Éditions LEHA
160 pages
13,90 euros
L'avis express de Dup sur Les bâtisseurs de Daniel
Polanski
Une fantasy animalière au parfum de western.
Un régal !
L'AVIS DE DUP
Si vous suivez ce blog, vous savez que nous ne sommes pas friandes de
nouvelles et novellas... Néanmoins ce titre nous a été tellement bien vendu
que j'ai fini par craquer ! Oui, je sais, je suis faible dès qu'il s'agit
d'une bonne histoire potentielle. Cependant lorsque j'ouvris ce recueil,
c'était un peu la boule au ventre. Et si je n'aimais pas ? Et si ça finit en
queue de poisson (comme beaucoup de nouvelles) qui me fait penser que je
n'ai rien compris ou que j'ai loupé quelque chose ? Et puis arrive le titre
du chapitre premier : C'est une souris qui rentre dans un bar... et
là un grand sourire s'est affiché sur mon visage et j'ai démarré sereine ma
lecture.
Ce démarrage en forme de début de blague m'a beaucoup plu, et tout le reste
a été à l'avenant. On assiste d'entrée de jeu à une sorte de western genre
"Règlements de compte à OK Corral", avec des animaux en guise d'acteurs. Et
donc notre souris, dit le Capitaine, entre dans le bar (marqué fermé le dit
bar), stetson visé sur la tête, cache-poussière relevé, l'oeil torve et
presque les mains au-dessus des colts. Plus cliché tu meurs, et c'est bien
le but recherché !
Il s'installe et attend. Qui ? Tous ses anciens comparses qui était
derrière lui il y a cinq ans, lorsqu'ils ont perdu la dernière bataille
suite à une trahison. Et on va vite comprendre que cette défaite n'est
toujours pas digérée. Dans les chapitres suivants, le récit est antérieur,
chacun étant le recrutement d'un compagnon par le Capitaine qui finit
toujours par le rituel "alors, tu en es ?", suivi d'un court chapitre sur
l'arrivée au bar du protagoniste recruté.
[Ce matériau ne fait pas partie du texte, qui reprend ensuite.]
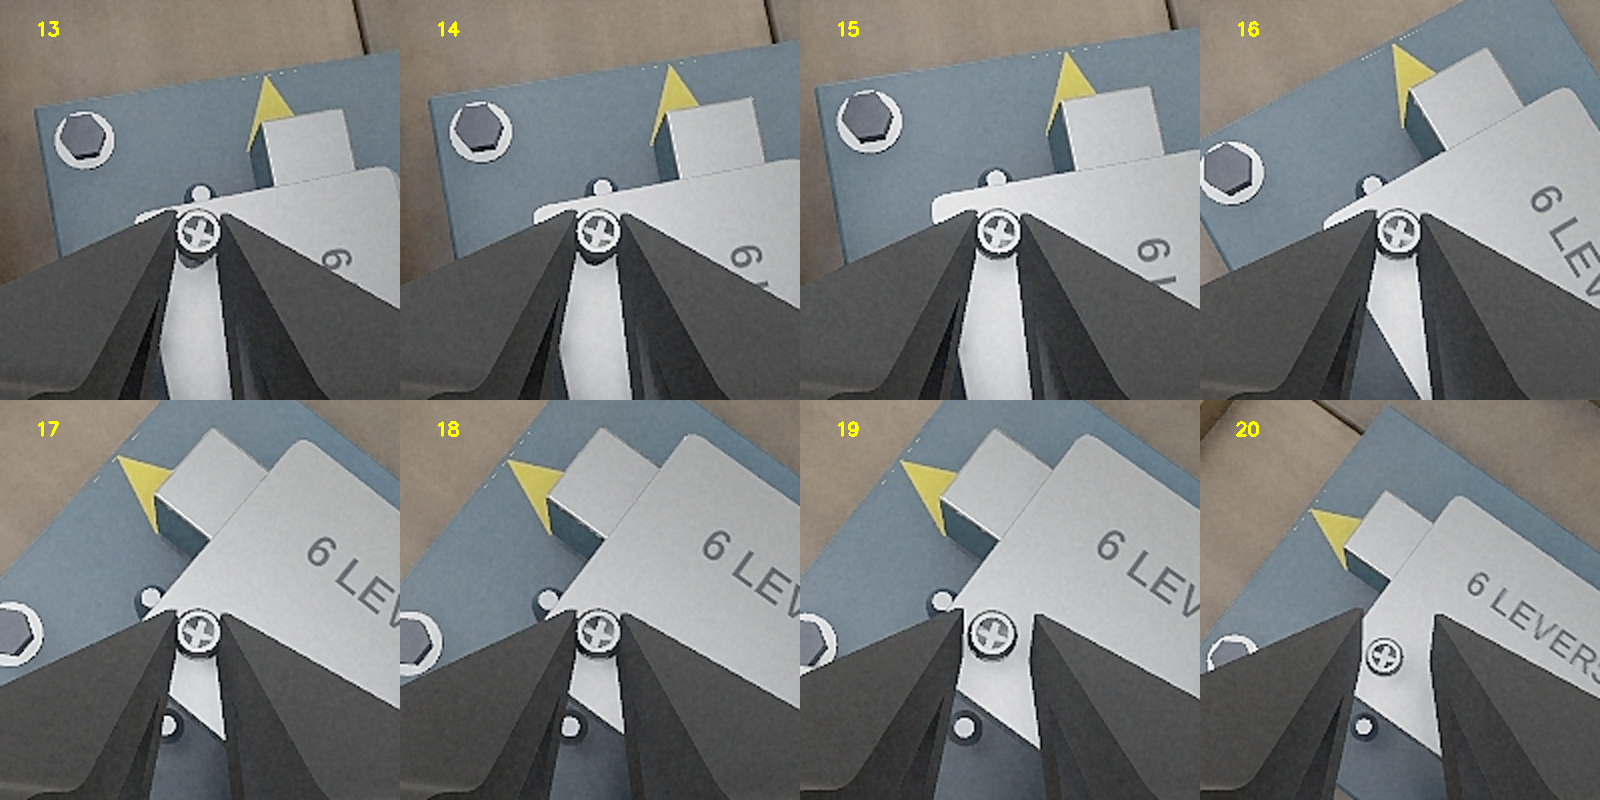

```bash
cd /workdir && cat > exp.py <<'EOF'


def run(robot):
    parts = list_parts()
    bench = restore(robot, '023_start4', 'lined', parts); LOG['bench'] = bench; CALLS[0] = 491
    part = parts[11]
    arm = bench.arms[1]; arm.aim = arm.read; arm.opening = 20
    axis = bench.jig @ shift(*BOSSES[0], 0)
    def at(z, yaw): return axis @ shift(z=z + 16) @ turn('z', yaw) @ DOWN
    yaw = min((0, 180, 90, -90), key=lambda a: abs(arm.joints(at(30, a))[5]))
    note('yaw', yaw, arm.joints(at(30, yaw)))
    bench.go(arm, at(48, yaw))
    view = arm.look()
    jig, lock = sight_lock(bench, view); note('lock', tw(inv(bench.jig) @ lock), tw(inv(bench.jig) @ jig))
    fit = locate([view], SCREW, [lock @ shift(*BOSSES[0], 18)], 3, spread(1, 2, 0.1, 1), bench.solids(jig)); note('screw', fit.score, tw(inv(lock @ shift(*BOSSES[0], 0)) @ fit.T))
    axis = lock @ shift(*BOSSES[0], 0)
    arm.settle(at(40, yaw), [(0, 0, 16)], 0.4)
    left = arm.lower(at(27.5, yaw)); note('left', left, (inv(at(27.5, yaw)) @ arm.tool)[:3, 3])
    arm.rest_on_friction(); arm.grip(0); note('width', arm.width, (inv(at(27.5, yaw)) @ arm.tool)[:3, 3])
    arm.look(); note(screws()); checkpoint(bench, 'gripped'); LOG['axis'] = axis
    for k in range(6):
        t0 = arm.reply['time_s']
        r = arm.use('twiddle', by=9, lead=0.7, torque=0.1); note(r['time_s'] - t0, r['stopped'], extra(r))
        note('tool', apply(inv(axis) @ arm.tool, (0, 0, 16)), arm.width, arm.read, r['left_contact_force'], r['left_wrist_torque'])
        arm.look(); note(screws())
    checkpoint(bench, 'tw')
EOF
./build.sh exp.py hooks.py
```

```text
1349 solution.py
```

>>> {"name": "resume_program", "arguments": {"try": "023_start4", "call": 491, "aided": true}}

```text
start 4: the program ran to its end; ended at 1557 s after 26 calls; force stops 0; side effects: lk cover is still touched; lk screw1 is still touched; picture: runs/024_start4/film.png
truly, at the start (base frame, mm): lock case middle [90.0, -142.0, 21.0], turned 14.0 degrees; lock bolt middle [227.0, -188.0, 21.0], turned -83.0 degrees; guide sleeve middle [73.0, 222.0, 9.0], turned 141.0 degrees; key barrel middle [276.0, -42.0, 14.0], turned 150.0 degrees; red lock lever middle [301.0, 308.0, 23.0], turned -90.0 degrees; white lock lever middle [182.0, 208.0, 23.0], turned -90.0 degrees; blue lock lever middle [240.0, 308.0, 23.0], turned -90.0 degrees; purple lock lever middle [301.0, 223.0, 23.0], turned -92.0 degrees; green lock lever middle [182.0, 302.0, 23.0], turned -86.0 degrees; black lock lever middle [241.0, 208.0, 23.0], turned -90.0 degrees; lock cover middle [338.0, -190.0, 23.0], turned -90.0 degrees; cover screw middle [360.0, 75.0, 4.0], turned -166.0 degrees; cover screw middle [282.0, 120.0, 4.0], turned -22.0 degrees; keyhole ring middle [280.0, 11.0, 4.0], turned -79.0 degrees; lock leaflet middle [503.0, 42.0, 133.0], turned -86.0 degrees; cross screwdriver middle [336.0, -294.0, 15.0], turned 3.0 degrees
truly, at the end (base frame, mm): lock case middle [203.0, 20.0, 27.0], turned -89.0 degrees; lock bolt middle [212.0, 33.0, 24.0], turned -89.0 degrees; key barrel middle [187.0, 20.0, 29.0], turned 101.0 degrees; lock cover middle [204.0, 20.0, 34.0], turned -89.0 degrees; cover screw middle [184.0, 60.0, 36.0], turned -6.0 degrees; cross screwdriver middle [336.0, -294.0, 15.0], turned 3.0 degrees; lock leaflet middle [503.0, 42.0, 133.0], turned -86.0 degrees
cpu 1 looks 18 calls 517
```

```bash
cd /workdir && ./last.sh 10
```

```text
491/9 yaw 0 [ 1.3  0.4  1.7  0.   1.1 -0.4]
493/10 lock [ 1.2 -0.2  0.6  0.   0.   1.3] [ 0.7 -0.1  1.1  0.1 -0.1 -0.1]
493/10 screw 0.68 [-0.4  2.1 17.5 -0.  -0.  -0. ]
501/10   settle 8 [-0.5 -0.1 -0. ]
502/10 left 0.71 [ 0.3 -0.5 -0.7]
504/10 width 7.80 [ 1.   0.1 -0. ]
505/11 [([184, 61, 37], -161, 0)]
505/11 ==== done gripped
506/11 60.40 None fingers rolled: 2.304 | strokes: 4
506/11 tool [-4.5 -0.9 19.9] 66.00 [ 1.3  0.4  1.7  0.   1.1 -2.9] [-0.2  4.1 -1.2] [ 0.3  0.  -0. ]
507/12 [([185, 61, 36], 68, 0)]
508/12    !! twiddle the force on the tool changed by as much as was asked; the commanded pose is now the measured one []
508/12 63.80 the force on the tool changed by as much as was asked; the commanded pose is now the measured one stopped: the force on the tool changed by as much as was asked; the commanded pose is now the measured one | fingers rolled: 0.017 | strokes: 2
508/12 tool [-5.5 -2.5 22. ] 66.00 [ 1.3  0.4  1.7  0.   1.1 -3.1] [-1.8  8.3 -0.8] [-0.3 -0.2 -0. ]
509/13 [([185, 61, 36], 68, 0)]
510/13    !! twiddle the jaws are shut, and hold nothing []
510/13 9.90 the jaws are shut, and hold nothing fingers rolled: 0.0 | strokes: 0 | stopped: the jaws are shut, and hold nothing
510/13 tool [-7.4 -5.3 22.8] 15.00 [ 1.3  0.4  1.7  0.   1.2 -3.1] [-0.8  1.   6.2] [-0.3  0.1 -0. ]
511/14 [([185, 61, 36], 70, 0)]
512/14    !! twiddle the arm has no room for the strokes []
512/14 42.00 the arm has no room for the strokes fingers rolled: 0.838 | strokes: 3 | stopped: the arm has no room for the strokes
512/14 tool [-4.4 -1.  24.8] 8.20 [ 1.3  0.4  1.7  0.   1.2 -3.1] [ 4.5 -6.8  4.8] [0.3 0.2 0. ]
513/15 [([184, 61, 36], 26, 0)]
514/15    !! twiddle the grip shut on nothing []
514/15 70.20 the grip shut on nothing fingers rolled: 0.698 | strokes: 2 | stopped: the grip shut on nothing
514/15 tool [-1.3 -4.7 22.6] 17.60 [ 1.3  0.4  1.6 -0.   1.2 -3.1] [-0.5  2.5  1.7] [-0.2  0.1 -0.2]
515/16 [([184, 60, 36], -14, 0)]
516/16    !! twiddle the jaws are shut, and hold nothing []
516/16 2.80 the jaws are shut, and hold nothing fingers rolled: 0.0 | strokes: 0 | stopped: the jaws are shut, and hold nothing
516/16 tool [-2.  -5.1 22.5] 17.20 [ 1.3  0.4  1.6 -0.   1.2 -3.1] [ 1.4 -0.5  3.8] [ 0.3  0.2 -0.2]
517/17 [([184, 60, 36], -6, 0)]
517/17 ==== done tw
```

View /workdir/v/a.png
Cette équipe de bras cassés se compose de Bonsoir, une hermine, mais il est
Français s'il-vous-plait ! Savourez donc l'extrait ci-dessous.
Page 13 : Être Français, comme tout bon Français vous le dira, n’est pas sort aisé,
car c’est autant un privilège qu’une responsabilité. Être garant des
standards de l’excellence et de la plus exceptionnelle grâce tenait déjà
du fardeau sur ses terres natales, et se révélait un fardeau
incommensurablement plus lourd encore dans les colonies. Être à la fois
Français et hermine engendrait chez Bonsoir une crise d’identité quasi
permanente, qu’il tentait souvent de résoudre, de la plus française des
manières, par un monologue. 😂
Il y a également Boudicca, l'opposum tireuse d'élite, Cinnabar, la
salamandre porteur d'une quantité incroyable de revolvers, Orge, le blaireau
spécialiste en explosifs, Gertrude la taupe, Elf le hibou qui était
amoureuse de Quaker le serpent, mais ce dernier est aujourd'hui dans l'autre
camp, et enfin Zapata, le tatou.
J'ai beaucoup aimé cette lecture, le ton cynique et l'humour de Daniel
Polanski dont je vous mets un petit extrait en fin de chronique. Une sorte
de Tontons flingueurs avec des personnages archétypaux assumés pleins de
personnalité. Je n'irai pas jusqu'à parler de leur profondeur, le texte
étant trop court pour cela... il n'empêche que j'aurai adoré rester une
paire d'heures de plus auprès de cette clique. L'auteur nous offre quelques
belles scènes d'action qui se seraient fort bien accompagnées d'une musique
de Ennio Morricone. Quant à la fin de cette novella, elle est carrément
abrupte (ce doit être dans le cahier des charges !), mais excellente et j'ai
adoré. Je conseille vivement cette lecture !
Page 28 : Le Capitaine accueillit la réponse de Cinnabar par un hochement
de tête. Un rire éclata depuis l’intérieur de l’auberge. Le chant des
criquets commençait à s’élever aux alentours. Les deux vieux amis
apprécièrent en silence la tombée de la nuit, quoique ce ne fût pas évident
au premier coup d’œil. Qu’ils étaient vieux amis, s’entend, car la nuit,
elle, était bel et bien en train de tomber.